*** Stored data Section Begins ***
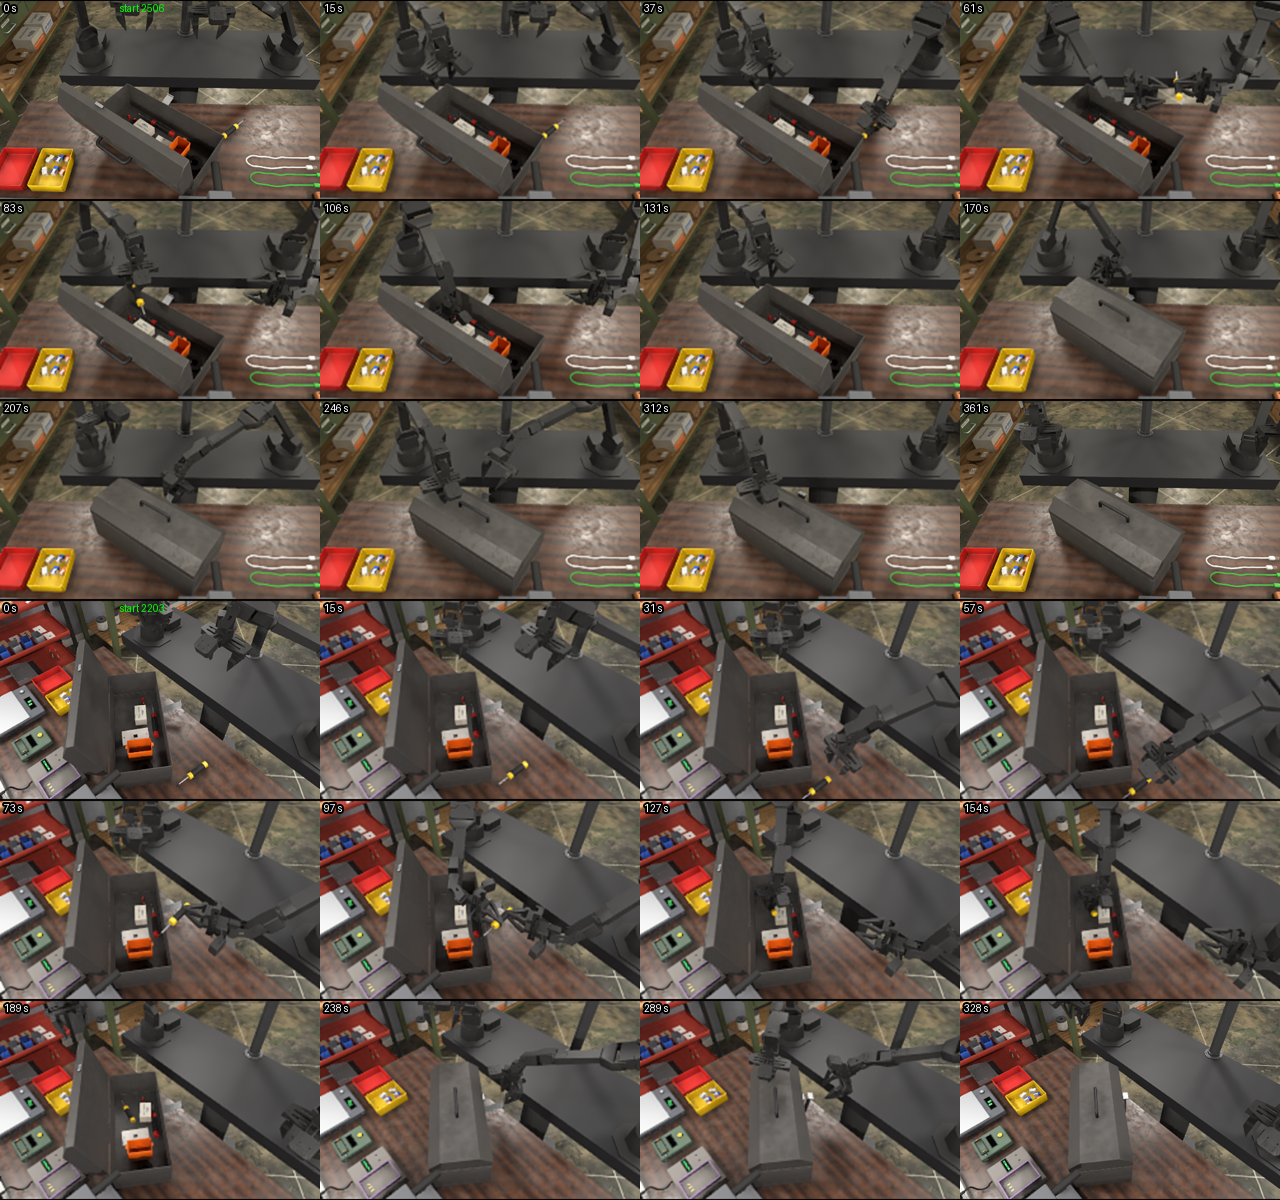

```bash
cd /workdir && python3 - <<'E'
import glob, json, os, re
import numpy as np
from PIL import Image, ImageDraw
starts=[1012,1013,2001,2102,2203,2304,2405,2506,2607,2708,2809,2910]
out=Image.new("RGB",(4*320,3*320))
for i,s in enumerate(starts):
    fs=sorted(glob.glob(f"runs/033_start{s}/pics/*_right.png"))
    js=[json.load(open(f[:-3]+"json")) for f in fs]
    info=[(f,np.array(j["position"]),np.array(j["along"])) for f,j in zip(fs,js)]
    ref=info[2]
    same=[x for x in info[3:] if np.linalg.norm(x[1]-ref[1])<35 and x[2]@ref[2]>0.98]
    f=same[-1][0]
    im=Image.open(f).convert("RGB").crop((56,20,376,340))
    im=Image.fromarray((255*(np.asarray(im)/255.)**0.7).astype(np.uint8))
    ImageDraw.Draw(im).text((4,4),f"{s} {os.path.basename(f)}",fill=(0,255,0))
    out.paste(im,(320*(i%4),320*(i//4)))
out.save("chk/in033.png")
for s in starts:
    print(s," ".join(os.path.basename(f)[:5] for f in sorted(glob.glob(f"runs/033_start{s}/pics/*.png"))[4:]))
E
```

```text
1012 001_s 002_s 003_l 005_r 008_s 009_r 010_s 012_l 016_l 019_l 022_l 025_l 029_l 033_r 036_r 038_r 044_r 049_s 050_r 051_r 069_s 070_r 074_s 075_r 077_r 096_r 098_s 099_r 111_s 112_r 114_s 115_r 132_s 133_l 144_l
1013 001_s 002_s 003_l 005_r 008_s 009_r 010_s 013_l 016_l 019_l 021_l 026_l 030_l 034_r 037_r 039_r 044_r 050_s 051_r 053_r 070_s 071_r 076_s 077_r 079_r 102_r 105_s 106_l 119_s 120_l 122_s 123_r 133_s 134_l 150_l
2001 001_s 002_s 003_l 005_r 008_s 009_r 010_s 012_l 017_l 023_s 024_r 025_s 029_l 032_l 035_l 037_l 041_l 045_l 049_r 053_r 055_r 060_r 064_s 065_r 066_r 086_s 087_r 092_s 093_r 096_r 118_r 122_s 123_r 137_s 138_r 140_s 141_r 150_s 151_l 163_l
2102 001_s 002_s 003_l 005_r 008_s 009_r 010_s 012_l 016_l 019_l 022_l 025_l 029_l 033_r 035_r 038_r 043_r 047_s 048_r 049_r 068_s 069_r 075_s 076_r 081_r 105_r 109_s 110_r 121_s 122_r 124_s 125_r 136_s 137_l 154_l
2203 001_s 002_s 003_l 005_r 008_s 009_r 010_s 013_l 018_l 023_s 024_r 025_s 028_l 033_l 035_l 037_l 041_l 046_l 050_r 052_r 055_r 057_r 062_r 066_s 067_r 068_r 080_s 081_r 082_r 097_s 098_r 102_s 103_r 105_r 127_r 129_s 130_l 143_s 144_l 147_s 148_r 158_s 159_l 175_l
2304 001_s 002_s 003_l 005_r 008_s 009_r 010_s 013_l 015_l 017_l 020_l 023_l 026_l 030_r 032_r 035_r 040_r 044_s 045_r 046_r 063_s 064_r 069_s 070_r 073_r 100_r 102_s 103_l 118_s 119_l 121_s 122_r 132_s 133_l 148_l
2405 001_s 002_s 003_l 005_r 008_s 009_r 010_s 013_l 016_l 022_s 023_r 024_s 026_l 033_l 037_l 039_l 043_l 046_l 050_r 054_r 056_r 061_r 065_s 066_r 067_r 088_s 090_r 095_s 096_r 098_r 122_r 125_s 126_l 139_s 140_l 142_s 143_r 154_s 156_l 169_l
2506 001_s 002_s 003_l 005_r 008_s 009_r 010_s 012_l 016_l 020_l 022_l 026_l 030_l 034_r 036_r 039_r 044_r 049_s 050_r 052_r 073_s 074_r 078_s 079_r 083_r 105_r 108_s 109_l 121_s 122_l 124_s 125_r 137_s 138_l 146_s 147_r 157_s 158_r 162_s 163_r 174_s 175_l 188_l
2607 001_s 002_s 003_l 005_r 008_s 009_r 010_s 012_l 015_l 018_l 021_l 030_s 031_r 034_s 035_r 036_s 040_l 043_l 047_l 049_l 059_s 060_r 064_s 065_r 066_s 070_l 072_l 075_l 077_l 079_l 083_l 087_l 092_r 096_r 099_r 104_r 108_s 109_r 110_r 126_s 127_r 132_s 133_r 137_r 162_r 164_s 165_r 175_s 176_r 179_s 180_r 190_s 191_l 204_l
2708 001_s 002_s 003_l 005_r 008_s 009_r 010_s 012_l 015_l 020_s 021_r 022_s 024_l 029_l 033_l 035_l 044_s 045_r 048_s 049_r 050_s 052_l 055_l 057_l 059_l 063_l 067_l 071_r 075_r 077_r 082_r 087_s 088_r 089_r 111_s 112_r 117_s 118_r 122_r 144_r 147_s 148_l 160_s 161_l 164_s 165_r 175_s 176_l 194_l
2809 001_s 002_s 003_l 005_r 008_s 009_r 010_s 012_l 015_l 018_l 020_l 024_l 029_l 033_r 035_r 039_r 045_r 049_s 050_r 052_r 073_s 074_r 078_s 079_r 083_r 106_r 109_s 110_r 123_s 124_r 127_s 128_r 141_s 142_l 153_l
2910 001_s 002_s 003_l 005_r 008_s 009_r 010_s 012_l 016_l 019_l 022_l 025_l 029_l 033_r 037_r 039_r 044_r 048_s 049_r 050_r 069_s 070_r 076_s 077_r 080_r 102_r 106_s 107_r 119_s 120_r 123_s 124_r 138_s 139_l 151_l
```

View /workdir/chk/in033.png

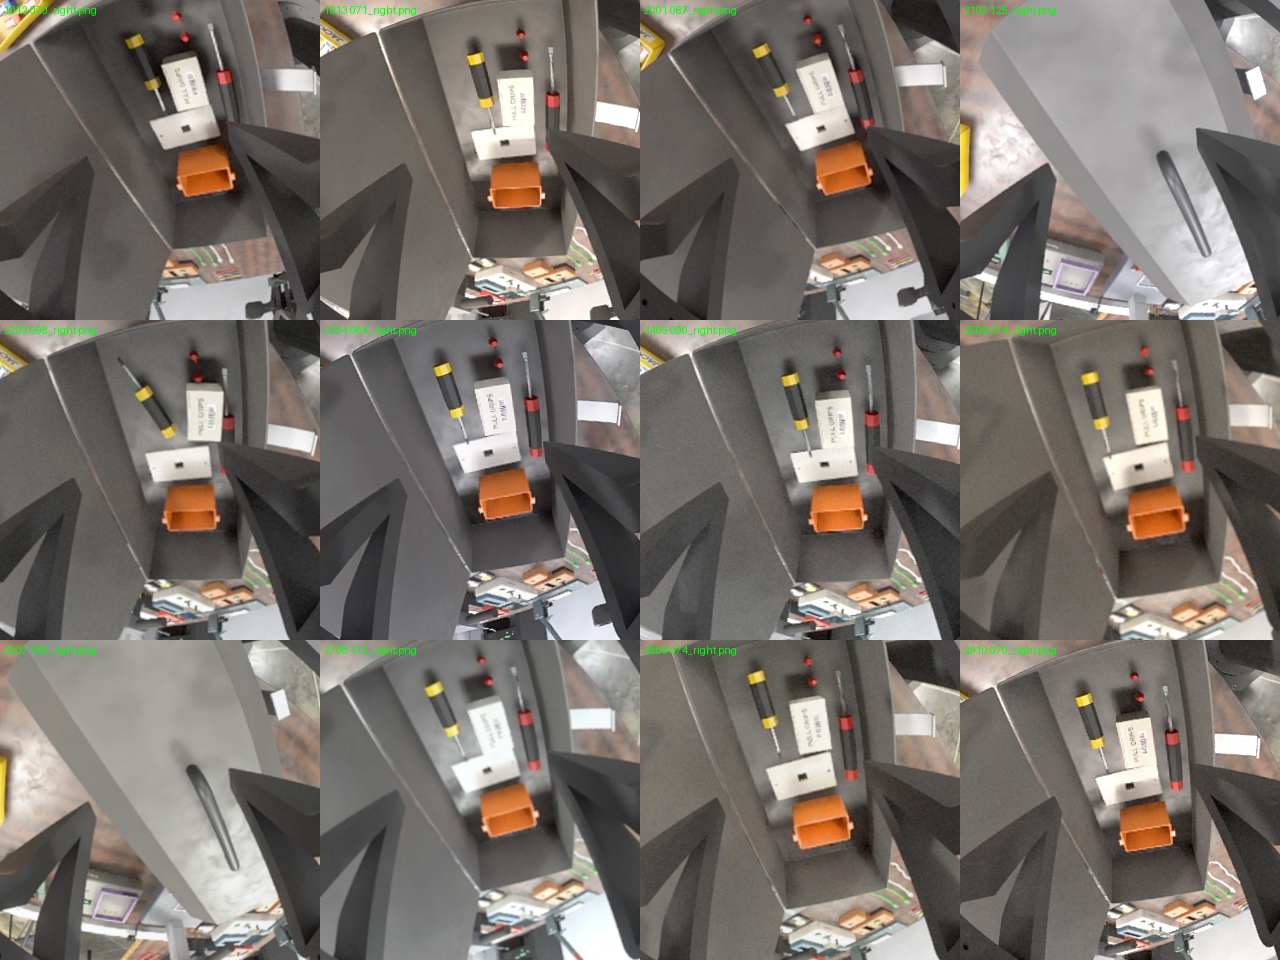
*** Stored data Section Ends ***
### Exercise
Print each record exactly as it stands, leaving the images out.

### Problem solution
```bash
cd /workdir && python3 - <<'E'
import glob, json, os, re
import numpy as np
from PIL import Image, ImageDraw
starts=[1012,1013,2001,2102,2203,2304,2405,2506,2607,2708,2809,2910]
out=Image.new("RGB",(4*320,3*320))
for i,s in enumerate(starts):
    fs=sorted(glob.glob(f"runs/033_start{s}/pics/*_right.png"))
    js=[json.load(open(f[:-3]+"json")) for f in fs]
    info=[(f,np.array(j["position"]),np.array(j["along"])) for f,j in zip(fs,js)]
    ref=info[2]
    same=[x for x in info[3:] if np.linalg.norm(x[1]-ref[1])<35 and x[2]@ref[2]>0.98]
    f=same[-1][0]
    im=Image.open(f).convert("RGB").crop((56,20,376,340))
    im=Image.fromarray((255*(np.asarray(im)/255.)**0.7).astype(np.uint8))
    ImageDraw.Draw(im).text((4,4),f"{s} {os.path.basename(f)}",fill=(0,255,0))
    out.paste(im,(320*(i%4),320*(i//4)))
out.save("chk/in033.png")
for s in starts:
    print(s," ".join(os.path.basename(f)[:5] for f in sorted(glob.glob(f"runs/033_start{s}/pics/*.png"))[4:]))
E
```

```text
1012 001_s 002_s 003_l 005_r 008_s 009_r 010_s 012_l 016_l 019_l 022_l 025_l 029_l 033_r 036_r 038_r 044_r 049_s 050_r 051_r 069_s 070_r 074_s 075_r 077_r 096_r 098_s 099_r 111_s 112_r 114_s 115_r 132_s 133_l 144_l
1013 001_s 002_s 003_l 005_r 008_s 009_r 010_s 013_l 016_l 019_l 021_l 026_l 030_l 034_r 037_r 039_r 044_r 050_s 051_r 053_r 070_s 071_r 076_s 077_r 079_r 102_r 105_s 106_l 119_s 120_l 122_s 123_r 133_s 134_l 150_l
2001 001_s 002_s 003_l 005_r 008_s 009_r 010_s 012_l 017_l 023_s 024_r 025_s 029_l 032_l 035_l 037_l 041_l 045_l 049_r 053_r 055_r 060_r 064_s 065_r 066_r 086_s 087_r 092_s 093_r 096_r 118_r 122_s 123_r 137_s 138_r 140_s 141_r 150_s 151_l 163_l
2102 001_s 002_s 003_l 005_r 008_s 009_r 010_s 012_l 016_l 019_l 022_l 025_l 029_l 033_r 035_r 038_r 043_r 047_s 048_r 049_r 068_s 069_r 075_s 076_r 081_r 105_r 109_s 110_r 121_s 122_r 124_s 125_r 136_s 137_l 154_l
2203 001_s 002_s 003_l 005_r 008_s 009_r 010_s 013_l 018_l 023_s 024_r 025_s 028_l 033_l 035_l 037_l 041_l 046_l 050_r 052_r 055_r 057_r 062_r 066_s 067_r 068_r 080_s 081_r 082_r 097_s 098_r 102_s 103_r 105_r 127_r 129_s 130_l 143_s 144_l 147_s 148_r 158_s 159_l 175_l
2304 001_s 002_s 003_l 005_r 008_s 009_r 010_s 013_l 015_l 017_l 020_l 023_l 026_l 030_r 032_r 035_r 040_r 044_s 045_r 046_r 063_s 064_r 069_s 070_r 073_r 100_r 102_s 103_l 118_s 119_l 121_s 122_r 132_s 133_l 148_l
2405 001_s 002_s 003_l 005_r 008_s 009_r 010_s 013_l 016_l 022_s 023_r 024_s 026_l 033_l 037_l 039_l 043_l 046_l 050_r 054_r 056_r 061_r 065_s 066_r 067_r 088_s 090_r 095_s 096_r 098_r 122_r 125_s 126_l 139_s 140_l 142_s 143_r 154_s 156_l 169_l
2506 001_s 002_s 003_l 005_r 008_s 009_r 010_s 012_l 016_l 020_l 022_l 026_l 030_l 034_r 036_r 039_r 044_r 049_s 050_r 052_r 073_s 074_r 078_s 079_r 083_r 105_r 108_s 109_l 121_s 122_l 124_s 125_r 137_s 138_l 146_s 147_r 157_s 158_r 162_s 163_r 174_s 175_l 188_l
2607 001_s 002_s 003_l 005_r 008_s 009_r 010_s 012_l 015_l 018_l 021_l 030_s 031_r 034_s 035_r 036_s 040_l 043_l 047_l 049_l 059_s 060_r 064_s 065_r 066_s 070_l 072_l 075_l 077_l 079_l 083_l 087_l 092_r 096_r 099_r 104_r 108_s 109_r 110_r 126_s 127_r 132_s 133_r 137_r 162_r 164_s 165_r 175_s 176_r 179_s 180_r 190_s 191_l 204_l
2708 001_s 002_s 003_l 005_r 008_s 009_r 010_s 012_l 015_l 020_s 021_r 022_s 024_l 029_l 033_l 035_l 044_s 045_r 048_s 049_r 050_s 052_l 055_l 057_l 059_l 063_l 067_l 071_r 075_r 077_r 082_r 087_s 088_r 089_r 111_s 112_r 117_s 118_r 122_r 144_r 147_s 148_l 160_s 161_l 164_s 165_r 175_s 176_l 194_l
2809 001_s 002_s 003_l 005_r 008_s 009_r 010_s 012_l 015_l 018_l 020_l 024_l 029_l 033_r 035_r 039_r 045_r 049_s 050_r 052_r 073_s 074_r 078_s 079_r 083_r 106_r 109_s 110_r 123_s 124_r 127_s 128_r 141_s 142_l 153_l
2910 001_s 002_s 003_l 005_r 008_s 009_r 010_s 012_l 016_l 019_l 022_l 025_l 029_l 033_r 037_r 039_r 044_r 048_s 049_r 050_r 069_s 070_r 076_s 077_r 080_r 102_r 106_s 107_r 119_s 120_r 123_s 124_r 138_s 139_l 151_l
```

View /workdir/chk/in033.png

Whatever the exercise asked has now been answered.